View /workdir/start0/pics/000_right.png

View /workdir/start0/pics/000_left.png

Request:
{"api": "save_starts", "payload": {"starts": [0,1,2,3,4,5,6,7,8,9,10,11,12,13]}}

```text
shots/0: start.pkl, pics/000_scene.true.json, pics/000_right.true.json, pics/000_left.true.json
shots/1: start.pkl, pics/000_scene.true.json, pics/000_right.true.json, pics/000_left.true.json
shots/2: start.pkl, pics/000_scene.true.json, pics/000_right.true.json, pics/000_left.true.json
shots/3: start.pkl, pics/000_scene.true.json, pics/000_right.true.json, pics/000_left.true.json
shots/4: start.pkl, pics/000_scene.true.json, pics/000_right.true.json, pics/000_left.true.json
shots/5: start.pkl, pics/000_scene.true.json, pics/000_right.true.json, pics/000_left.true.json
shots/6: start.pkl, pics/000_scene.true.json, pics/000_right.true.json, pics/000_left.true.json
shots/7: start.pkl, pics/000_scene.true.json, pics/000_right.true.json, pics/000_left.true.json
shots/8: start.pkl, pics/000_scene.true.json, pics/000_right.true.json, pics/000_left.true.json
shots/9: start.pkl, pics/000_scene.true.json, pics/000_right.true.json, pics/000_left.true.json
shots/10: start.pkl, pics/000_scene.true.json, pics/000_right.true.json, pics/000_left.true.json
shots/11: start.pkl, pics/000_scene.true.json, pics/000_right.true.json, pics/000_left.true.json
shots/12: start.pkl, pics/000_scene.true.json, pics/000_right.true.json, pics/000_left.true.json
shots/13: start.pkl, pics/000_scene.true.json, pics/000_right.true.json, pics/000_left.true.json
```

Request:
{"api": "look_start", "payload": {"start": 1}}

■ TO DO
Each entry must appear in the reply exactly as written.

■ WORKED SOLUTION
View /workdir/start0/pics/000_right.png

View /workdir/start0/pics/000_left.png

Request:
{"api": "save_starts", "payload": {"starts": [0,1,2,3,4,5,6,7,8,9,10,11,12,13]}}

```text
shots/0: start.pkl, pics/000_scene.true.json, pics/000_right.true.json, pics/000_left.true.json
shots/1: start.pkl, pics/000_scene.true.json, pics/000_right.true.json, pics/000_left.true.json
shots/2: start.pkl, pics/000_scene.true.json, pics/000_right.true.json, pics/000_left.true.json
shots/3: start.pkl, pics/000_scene.true.json, pics/000_right.true.json, pics/000_left.true.json
shots/4: start.pkl, pics/000_scene.true.json, pics/000_right.true.json, pics/000_left.true.json
shots/5: start.pkl, pics/000_scene.true.json, pics/000_right.true.json, pics/000_left.true.json
shots/6: start.pkl, pics/000_scene.true.json, pics/000_right.true.json, pics/000_left.true.json
shots/7: start.pkl, pics/000_scene.true.json, pics/000_right.true.json, pics/000_left.true.json
shots/8: start.pkl, pics/000_scene.true.json, pics/000_right.true.json, pics/000_left.true.json
shots/9: start.pkl, pics/000_scene.true.json, pics/000_right.true.json, pics/000_left.true.json
shots/10: start.pkl, pics/000_scene.true.json, pics/000_right.true.json, pics/000_left.true.json
shots/11: start.pkl, pics/000_scene.true.json, pics/000_right.true.json, pics/000_left.true.json
shots/12: start.pkl, pics/000_scene.true.json, pics/000_right.true.json, pics/000_left.true.json
shots/13: start.pkl, pics/000_scene.true.json, pics/000_right.true.json, pics/000_left.true.json
```

Request:
{"api": "look_start", "payload": {"start": 1}}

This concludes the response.